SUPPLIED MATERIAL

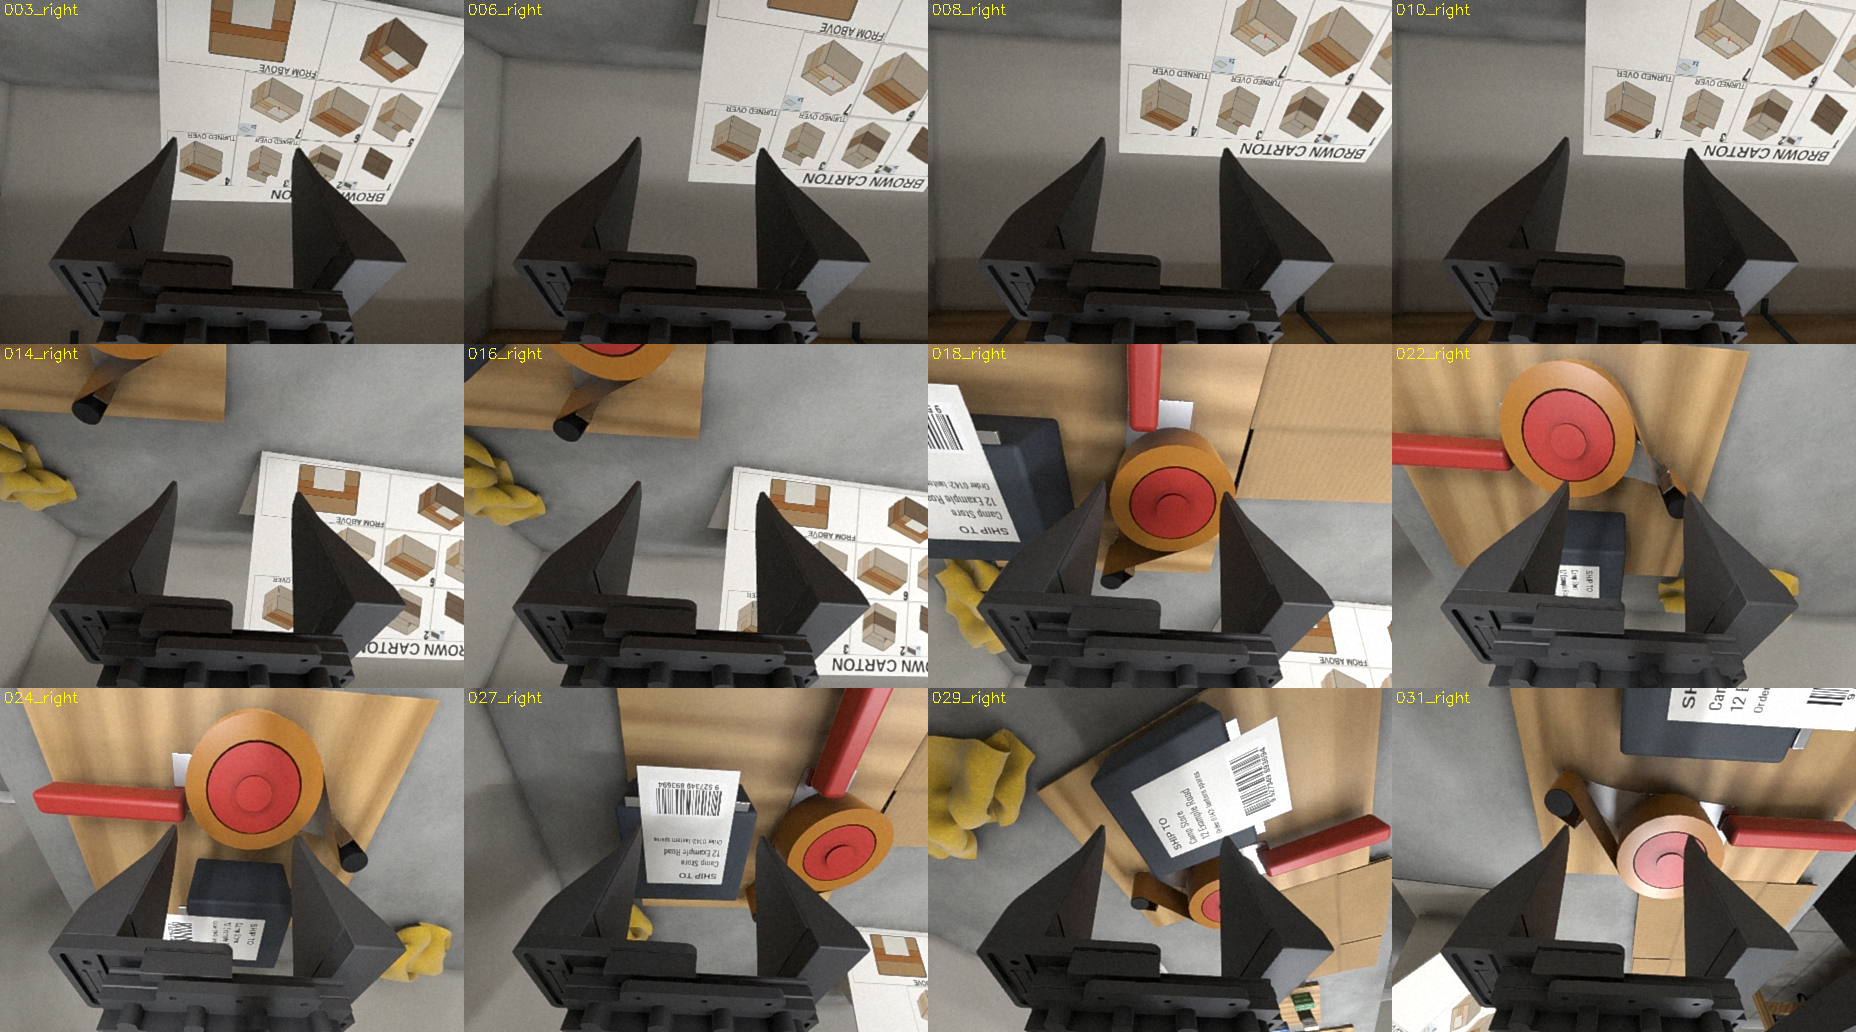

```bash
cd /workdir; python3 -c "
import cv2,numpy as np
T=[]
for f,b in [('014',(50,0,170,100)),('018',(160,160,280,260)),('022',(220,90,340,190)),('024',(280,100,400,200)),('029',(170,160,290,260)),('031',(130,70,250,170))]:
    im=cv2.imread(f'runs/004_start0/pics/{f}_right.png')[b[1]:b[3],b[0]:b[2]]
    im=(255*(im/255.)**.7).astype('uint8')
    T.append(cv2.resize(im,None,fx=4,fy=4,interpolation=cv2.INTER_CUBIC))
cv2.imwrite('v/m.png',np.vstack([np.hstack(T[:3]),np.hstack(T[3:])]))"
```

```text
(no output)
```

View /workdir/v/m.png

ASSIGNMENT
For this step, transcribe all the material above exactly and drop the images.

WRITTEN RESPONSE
```bash
cd /workdir; python3 -c "
import cv2,numpy as np
T=[]
for f,b in [('014',(50,0,170,100)),('018',(160,160,280,260)),('022',(220,90,340,190)),('024',(280,100,400,200)),('029',(170,160,290,260)),('031',(130,70,250,170))]:
    im=cv2.imread(f'runs/004_start0/pics/{f}_right.png')[b[1]:b[3],b[0]:b[2]]
    im=(255*(im/255.)**.7).astype('uint8')
    T.append(cv2.resize(im,None,fx=4,fy=4,interpolation=cv2.INTER_CUBIC))
cv2.imwrite('v/m.png',np.vstack([np.hstack(T[:3]),np.hstack(T[3:])]))"
```

```text
(no output)
```

View /workdir/v/m.png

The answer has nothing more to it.